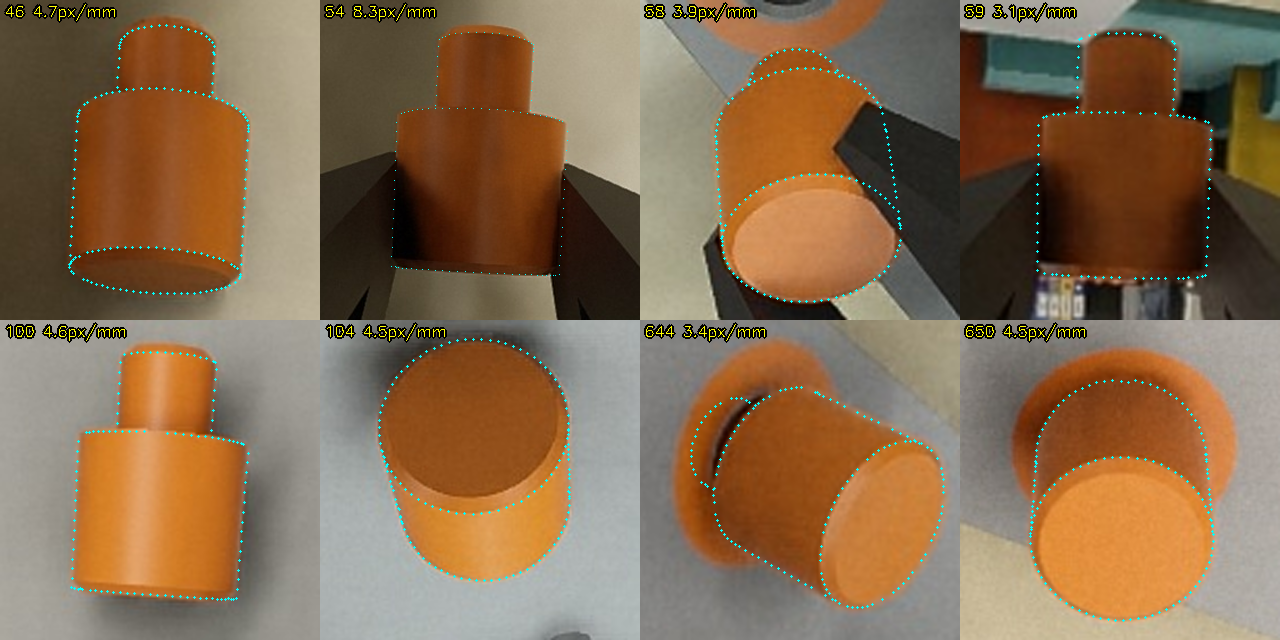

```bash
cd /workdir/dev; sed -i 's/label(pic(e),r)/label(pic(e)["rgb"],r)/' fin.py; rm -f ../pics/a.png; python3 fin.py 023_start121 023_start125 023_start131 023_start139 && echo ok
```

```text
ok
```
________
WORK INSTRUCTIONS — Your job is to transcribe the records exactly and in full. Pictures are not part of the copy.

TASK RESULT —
```bash
cd /workdir/dev; sed -i 's/label(pic(e),r)/label(pic(e)["rgb"],r)/' fin.py; rm -f ../pics/a.png; python3 fin.py 023_start121 023_start125 023_start131 023_start139 && echo ok
```

```text
ok
```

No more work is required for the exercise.